Наш Твердокаменный Властелин во всем любил послушание, не позволяя кому бы то ни было вносить путаницу в его планы завоевания безраздельной власти над умами. Средь сонма весьма полезных перебежчиков из вражеского стана аббат Бокель самим своим присутствием, известностью имени способствовал ослаблению Левых, все это должно было происходить постепенно, маленькими шажками, без перерывов и провисаний, но и без наката грохочущих валов. Его Величеству надлежало проредить шеренги врагов, не позволить им перегруппировать силы и перейти в контрнаступление. Вскоре были розданы все мыслимые посты замминистров, в этом вопросе тоже требовалось соблюдать меру, не перебарщивать, дабы не выдать неприятелю монаршьи планы. И тут пришел черед комиссий, позволивших заткнуть рты самым видным из еще остававшихся редких оппозиционеров. Комиссии предназначались для того, чтобы хорошенько перемешать людей различных направлений и уровней, в том числе и явных противников, заставляя их обговаривать и обмусоливать одни и те же общие, насущные темы, сочинять подробнейшие отчеты, по большей части предназначенные для наполнения мусорных корзин. Учрежденные таким манером комиссии существовали в Палате со дня ее возникновения, парламентарии спорили там о чем ни попадя, совершенно смешав ряды; Наш Премудрый Повелитель лишь воспользовался этой традицией в личных целях.

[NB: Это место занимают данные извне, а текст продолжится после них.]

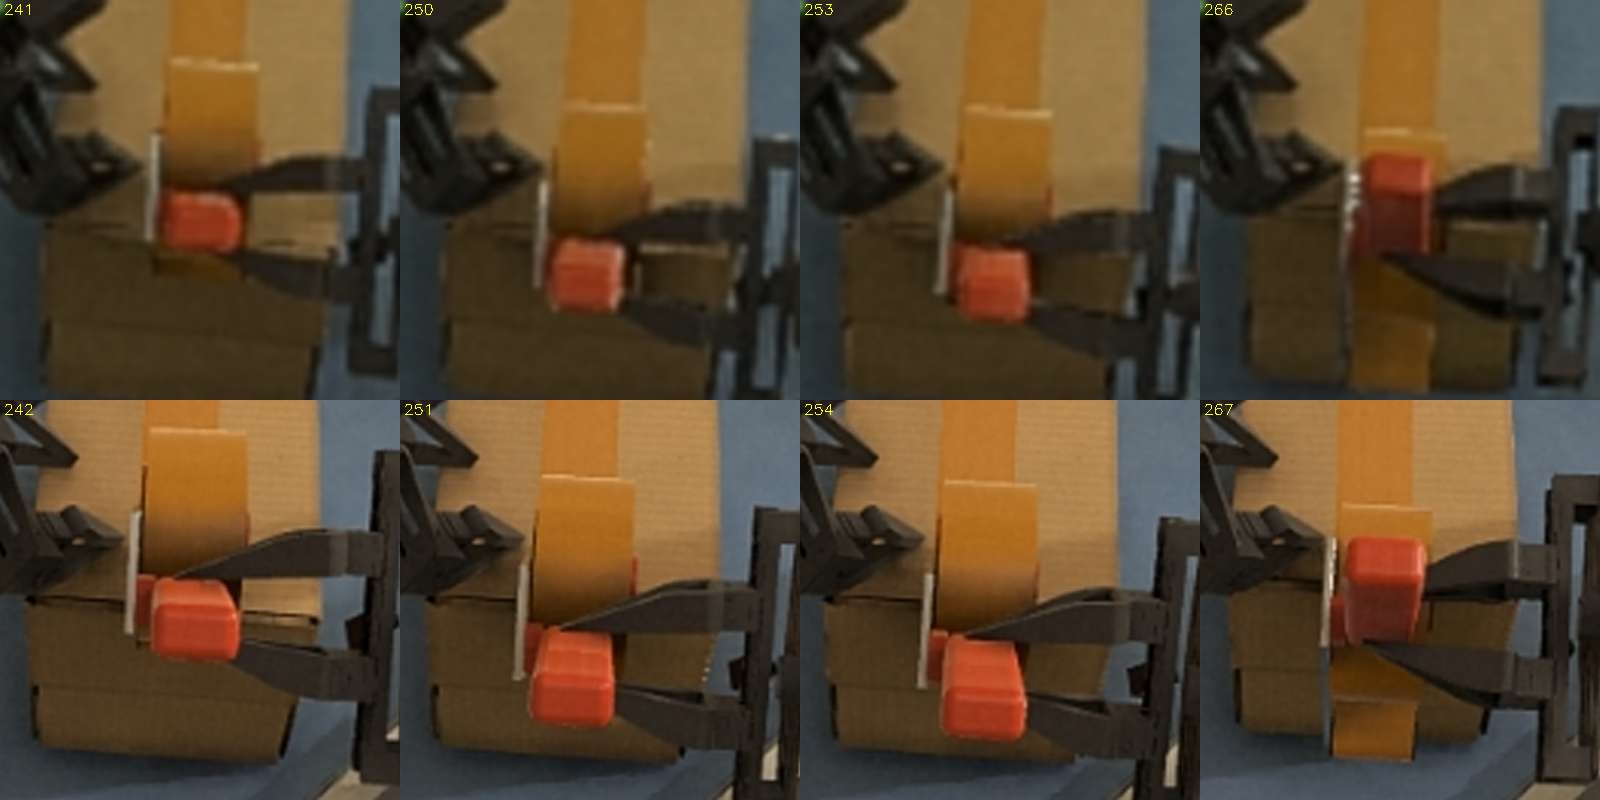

Отныне и впредь встал вопрос, как покончить со светилами оппозиции, коих Его Величество еще не сумел окончательно сбить с толку. Потребовались особые громокипящие миссии и комиссии снотворного действия — мера тонкая и не бросающая тени на власть; попавшая в эти силки живность вопияла, что трудится ради общего блага, играя на руку Государю и тем основательнее запутываясь. Вот так потихоньку-полегоньку входило в практику то, что теперь называлось обновлением и, разумеется, не касалось мелкой сошки, тянувшей лямку под плетьми, притом без всякой надежды на компенсацию.

Будучи постоянно начеку, Его Величество отродясь не упускал крупной дичи. Вот, например, как попал в западню мсье Рокар, бывший герцог Матиньонский. Этот деятель, на седьмом десятке, но еще кипучий, перенес в далекой Калькутте операцию на мозге, слишком забитом бляшками; Наш Боговдохновенный Предводитель, когда пациент проснулся, осведомился о его здоровье, и тот с больничной койки объявил газетчикам, что, в отличие от забывших его приятелей, о его пошатнувшемся здоровье изволил осведомиться сам всемилостивейший Император. В награду за это бывший владелец Матиньонского дворца получил почетное место в комиссии, занимавшейся образованием. Тут надо прибавить, что Наш Монарх таким образом отблагодарил премьер-министра былых времен за то, что тот когда-то оборудовал бассейн и теннисный корт в особняке «Фонарь», так понравившемся Императрице, что она умыкнула его у герцога де Сабле.